Wheeee!  That was fun – let’s do it again!

There is nothing more fun than a nice, big dip in the roller coaster that you are prepared for and nothing more terrifying than a sudden, unexpected drop you were not prepared for (think air pockets on planes).  I know my incessant harping on fundamentals gets annoying and makes me somewhat of a party pooper at market tops but think of my commentary as that "clack, clack, clack" sound you hear when a roller coaster is climbing to the top of the tracks – the sound lets you know there’s a big drop coming and the more clacks you hear – the bigger the dip is likely to be

In fact, much like a roller-coaster, most of our well-prepared members were disappointed that we didn’t get a BIGGER dip on Friday but we’ve learned not to be greedy on the bear side and to quickly take those profits on our short-term plays while we let our long-term disaster hedges run wild, waiting patiently for the big score.  By the way, it’s not that we’re perma-bears – far from it, when Cramer, Adami, Finerman, John AND Peter Najarian were telling you to crawl into a bunker and hide your head in the sand a year ago – I was the one yelling BUYBUYBUY while our hugely successful Buy List, which is the bulk of our portfolios, has been all bullish since Feb 8th.   Just because we think a rally is BS, doesn’t mean we don’t participate in it!
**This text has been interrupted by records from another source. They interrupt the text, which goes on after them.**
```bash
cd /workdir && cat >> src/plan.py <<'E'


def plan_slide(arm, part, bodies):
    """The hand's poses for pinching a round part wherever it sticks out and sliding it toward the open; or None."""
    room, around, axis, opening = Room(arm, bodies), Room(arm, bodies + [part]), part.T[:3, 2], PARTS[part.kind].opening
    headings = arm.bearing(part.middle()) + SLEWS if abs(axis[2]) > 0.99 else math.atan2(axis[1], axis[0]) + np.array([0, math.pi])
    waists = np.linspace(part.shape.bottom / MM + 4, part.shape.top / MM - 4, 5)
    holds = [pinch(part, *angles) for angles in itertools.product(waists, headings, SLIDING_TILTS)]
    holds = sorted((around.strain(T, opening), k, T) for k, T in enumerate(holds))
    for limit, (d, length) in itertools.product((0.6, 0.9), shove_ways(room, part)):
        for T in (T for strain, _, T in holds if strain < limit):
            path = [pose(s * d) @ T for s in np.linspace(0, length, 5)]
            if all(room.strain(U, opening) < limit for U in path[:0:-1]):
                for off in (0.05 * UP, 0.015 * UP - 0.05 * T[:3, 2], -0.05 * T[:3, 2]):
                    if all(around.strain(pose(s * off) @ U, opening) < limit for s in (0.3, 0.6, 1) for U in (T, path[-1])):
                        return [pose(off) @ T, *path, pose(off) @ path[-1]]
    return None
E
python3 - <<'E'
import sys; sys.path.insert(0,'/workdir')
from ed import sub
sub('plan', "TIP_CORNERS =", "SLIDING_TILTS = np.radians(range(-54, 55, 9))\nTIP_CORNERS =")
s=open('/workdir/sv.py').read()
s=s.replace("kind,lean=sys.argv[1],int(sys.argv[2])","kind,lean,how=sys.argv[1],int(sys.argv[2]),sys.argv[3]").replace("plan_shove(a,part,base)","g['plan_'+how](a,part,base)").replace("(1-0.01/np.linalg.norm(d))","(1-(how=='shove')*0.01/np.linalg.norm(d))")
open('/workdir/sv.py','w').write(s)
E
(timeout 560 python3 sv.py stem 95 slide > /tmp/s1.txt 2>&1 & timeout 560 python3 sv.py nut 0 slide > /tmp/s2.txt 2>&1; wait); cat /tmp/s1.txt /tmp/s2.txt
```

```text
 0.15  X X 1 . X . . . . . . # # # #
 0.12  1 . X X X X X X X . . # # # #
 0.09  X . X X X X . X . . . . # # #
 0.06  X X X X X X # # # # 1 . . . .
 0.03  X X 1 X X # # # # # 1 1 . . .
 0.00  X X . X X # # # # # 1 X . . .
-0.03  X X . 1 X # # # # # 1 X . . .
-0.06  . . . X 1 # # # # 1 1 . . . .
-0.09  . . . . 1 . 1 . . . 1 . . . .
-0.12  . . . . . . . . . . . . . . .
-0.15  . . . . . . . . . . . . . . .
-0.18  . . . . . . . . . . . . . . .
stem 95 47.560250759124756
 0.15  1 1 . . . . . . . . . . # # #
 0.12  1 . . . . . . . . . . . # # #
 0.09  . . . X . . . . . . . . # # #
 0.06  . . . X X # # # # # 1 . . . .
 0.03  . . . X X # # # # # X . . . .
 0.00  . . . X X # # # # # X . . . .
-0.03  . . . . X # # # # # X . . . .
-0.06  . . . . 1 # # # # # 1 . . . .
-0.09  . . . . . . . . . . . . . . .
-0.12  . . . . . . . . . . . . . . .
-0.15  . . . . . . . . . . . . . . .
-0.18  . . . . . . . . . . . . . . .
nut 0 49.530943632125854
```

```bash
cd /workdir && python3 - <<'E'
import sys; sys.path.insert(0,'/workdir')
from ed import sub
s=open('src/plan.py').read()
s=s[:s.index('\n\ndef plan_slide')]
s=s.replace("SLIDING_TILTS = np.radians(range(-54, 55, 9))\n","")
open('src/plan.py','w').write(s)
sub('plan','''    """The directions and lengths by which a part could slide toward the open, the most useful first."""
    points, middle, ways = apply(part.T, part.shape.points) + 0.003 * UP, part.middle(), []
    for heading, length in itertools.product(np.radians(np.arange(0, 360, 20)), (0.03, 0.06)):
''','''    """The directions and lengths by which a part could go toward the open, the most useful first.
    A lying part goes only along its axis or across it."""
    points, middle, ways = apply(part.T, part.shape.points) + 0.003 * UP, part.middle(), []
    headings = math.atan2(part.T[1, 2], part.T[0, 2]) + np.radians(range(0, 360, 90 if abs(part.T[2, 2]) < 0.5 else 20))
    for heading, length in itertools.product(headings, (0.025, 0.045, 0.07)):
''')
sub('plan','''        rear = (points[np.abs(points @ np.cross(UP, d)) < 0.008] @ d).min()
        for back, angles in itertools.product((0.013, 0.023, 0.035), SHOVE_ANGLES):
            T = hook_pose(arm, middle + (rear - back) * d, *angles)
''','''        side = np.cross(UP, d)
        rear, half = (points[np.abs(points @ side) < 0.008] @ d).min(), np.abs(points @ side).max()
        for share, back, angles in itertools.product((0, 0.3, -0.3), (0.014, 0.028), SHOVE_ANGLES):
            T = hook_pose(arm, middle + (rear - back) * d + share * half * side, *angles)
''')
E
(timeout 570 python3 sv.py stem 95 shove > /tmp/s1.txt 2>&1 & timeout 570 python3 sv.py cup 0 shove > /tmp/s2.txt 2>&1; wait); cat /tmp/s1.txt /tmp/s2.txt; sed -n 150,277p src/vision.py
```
As a fundamentalist, I believe there is a market "truth" a real value that can be placed on stocks and indexes based on reality, not hype and, when the MSM hype stampedes the herd and takes the market (or an individual stock) too far one way or the other – we simply step in and take advantage of it.  It’s not complicated but it takes a little bit more work than the average "Lightning Round" participant is used to so PSW is not for everybody – this is our JOB, not our hobby, but boy is it fun when we get it right!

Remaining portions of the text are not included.